Using the sacking of York as justification, the Normans seized most of the land, and wealth in the country. Whole villages perished, still desolate generations later. There had been several thousand major English landowners prior to the Harrying; months after only four large native land owners remained. Approximately 5,000 nobles were stripped of their titles. Many English widows were forced to marry Norman invaders.
Within a generation a landowning nation, built largely on consensus had become an oligarchy ruled by 250 Normans, with William’s own family retaining control of 20 percent of the land.

What happened to English culture? Though a Christian nation their churches were razed, and replaced by large, Romanesque buildings. For hundreds of years their saints banned, and reliquaries destroyed. Their clergy replaced by French and Italian prelates. Their written language all but disappeared, replaced in official works by Latin. French became the official spoken language of those in power.
Some may have heard the term the Golem effect. In short we too often become that which others define us as, and if a people are systemicly treated as an underclass… well, some of thoe people will oblige their oppressors. The word “Villain” has always seemed a little case in point for me. In 2020 a villian is the antagonist in a tale, a moustache twirling bad guy. This owes much to the dehumanizing of those the Harrying of the North dispossessed. The word Villain originally described what we now call villagers. Post the Harrying of the North, the villages overfilled with fugitives, renting whatever accommodation was available to them- according to the numbers recorded in the Domesday Book of 1086 (England’s first comprehensive census) England had 109,000 Villains – to the Norman conquerers an underclass of 109,000 scum; rebellious, coarse in manners – the kind of criminals who would trash a town like York given half a chance. A sizable underclass, who a generation ago were the respectable landowners.

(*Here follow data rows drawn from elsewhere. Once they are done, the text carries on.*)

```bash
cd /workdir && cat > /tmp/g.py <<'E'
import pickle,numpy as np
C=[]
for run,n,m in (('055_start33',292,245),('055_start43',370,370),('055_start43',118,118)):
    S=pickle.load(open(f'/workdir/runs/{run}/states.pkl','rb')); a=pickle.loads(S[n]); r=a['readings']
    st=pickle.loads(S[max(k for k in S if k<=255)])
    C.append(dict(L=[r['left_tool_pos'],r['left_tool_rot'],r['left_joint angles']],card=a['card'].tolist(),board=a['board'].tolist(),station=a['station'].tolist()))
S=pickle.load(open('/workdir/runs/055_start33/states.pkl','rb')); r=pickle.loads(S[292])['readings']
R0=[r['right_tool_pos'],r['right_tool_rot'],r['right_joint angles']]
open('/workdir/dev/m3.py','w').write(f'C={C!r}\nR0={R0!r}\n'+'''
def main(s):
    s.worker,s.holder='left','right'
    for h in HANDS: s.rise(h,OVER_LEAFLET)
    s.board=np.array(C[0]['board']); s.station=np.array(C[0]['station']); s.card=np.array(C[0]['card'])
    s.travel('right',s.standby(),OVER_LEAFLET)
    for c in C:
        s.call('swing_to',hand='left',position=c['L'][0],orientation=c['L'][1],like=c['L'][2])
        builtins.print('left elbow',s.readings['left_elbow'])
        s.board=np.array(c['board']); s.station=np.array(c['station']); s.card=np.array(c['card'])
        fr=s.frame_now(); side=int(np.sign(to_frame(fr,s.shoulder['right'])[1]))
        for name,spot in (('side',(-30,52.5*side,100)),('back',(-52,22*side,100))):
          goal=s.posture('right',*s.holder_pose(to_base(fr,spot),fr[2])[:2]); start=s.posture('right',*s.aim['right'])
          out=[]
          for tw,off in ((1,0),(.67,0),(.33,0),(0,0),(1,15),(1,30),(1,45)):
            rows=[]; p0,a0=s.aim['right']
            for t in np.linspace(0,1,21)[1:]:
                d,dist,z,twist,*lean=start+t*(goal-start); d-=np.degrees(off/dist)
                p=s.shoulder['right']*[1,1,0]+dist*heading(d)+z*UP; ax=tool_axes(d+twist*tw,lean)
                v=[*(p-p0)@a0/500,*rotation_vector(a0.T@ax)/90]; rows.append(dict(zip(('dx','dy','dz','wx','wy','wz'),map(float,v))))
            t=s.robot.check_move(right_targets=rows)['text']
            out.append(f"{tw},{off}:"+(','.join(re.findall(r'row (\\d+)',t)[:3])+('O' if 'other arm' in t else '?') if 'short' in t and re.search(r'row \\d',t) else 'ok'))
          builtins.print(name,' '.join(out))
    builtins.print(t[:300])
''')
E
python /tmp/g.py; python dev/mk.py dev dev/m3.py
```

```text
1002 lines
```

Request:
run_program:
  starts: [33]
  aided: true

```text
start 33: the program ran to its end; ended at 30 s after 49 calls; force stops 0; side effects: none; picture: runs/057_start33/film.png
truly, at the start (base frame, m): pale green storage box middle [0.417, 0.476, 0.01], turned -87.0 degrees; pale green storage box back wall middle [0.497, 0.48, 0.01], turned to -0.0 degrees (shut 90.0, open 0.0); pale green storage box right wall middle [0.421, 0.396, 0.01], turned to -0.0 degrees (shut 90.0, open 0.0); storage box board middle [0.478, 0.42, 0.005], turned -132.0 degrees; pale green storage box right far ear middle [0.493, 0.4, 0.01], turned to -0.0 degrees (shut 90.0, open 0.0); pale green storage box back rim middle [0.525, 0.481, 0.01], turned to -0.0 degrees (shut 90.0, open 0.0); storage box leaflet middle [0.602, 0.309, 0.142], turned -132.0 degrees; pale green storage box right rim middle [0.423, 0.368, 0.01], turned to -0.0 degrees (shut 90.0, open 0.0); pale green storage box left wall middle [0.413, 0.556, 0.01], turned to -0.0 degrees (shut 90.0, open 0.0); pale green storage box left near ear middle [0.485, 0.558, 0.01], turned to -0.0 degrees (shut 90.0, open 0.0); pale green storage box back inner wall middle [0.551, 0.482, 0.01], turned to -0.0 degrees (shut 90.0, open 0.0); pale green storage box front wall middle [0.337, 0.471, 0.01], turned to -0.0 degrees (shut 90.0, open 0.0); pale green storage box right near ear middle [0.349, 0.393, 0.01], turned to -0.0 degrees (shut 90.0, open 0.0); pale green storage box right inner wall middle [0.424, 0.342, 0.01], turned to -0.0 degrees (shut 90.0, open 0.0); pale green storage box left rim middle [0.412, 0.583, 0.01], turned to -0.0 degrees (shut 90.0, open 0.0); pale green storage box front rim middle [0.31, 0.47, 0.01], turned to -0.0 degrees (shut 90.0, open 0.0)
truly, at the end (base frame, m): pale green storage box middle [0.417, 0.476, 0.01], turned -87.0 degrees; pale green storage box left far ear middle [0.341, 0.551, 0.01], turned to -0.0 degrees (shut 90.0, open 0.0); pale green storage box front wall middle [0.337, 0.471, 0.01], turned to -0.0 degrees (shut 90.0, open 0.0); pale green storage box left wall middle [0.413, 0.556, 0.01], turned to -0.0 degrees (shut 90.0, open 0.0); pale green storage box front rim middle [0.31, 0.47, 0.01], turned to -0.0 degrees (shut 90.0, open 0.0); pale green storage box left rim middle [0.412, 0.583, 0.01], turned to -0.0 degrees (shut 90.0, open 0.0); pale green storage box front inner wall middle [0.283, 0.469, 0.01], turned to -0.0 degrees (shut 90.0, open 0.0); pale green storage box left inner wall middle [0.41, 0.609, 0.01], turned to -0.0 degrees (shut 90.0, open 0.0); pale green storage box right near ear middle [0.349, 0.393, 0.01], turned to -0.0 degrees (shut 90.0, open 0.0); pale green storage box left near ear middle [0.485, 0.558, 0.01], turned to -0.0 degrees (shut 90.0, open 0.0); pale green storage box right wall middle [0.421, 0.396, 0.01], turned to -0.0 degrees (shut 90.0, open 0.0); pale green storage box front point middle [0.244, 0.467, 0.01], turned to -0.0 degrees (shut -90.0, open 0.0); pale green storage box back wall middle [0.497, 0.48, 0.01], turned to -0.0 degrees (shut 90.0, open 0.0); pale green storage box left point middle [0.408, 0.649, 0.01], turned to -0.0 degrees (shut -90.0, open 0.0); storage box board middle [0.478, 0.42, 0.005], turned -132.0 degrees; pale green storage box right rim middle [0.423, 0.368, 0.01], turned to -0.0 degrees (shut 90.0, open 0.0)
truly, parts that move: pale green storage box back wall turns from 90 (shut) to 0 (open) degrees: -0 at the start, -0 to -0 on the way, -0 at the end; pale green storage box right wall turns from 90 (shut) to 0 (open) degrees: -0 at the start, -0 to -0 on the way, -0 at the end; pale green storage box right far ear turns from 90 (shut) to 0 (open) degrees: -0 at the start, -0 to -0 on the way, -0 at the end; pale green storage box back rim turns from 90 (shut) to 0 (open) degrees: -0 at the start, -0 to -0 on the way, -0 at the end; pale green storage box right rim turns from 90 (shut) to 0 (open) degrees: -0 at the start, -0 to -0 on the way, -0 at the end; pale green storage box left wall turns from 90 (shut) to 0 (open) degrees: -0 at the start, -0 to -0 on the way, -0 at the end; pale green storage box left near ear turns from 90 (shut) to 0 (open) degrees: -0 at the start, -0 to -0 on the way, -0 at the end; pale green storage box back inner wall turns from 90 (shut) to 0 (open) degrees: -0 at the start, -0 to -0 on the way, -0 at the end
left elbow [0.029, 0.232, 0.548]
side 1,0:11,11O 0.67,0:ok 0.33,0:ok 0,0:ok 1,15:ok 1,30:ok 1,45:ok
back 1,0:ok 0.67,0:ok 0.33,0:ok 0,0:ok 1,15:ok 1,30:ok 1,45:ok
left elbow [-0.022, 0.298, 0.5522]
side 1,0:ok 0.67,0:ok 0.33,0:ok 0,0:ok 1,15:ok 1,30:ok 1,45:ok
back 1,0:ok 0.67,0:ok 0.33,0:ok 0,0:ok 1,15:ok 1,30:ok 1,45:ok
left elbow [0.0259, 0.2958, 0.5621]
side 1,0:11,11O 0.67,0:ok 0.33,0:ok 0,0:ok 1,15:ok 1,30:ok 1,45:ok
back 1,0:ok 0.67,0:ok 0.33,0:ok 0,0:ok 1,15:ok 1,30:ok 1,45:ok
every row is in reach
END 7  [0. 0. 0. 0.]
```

But things got better right? We speak English now. Well yes, to a degree. Like many European countries, the bubonic plague of the 1340s made native Labour more costly. The peasants revolt of 1381 did not end serfdom, but it was one of a number of tipping points which led to a gradual English renaissance. A class system, however, favouring those of Norman lineage has largely survived. Thomas Paine commented on it, Karl Marx wrote of it. Even the 19th Century Tory Prime minister Benjamin Disraeli commented on England being two nations, “one of the rich and one of the poor”. A 2011 survey, according to Historian (and, yes, smug Brexiteer) Robert Tombs showed a noticable disparity of wealth exists to this day between those with Norman surnames like Lacey and Glanville, over the English Smiths and Shepherds. These things leave deep wounds when two groups start the race on different starting lines. We tend to carry the stamp of our ancestors heavy disadvantages.

Yes I did dodge Waitangi day when I wrote this, please take this post as intended – I’m not claiming we all have faced oppression so one group should get over it… quite the opposite. My goal was to state oppression is multi-generational, and leaves one group heavily disadvantaged. As I did when originally writing this post in 2019, I invite all readers to delve into the works of our legit historians, be that Keith Sinclair, Claudia Orange, James Belich, Michael King or a host of other writers. It can be downright dystopian, but you will be better off for knowing what happened.

Thomas Gore Brown, New Zealand’s former Governor.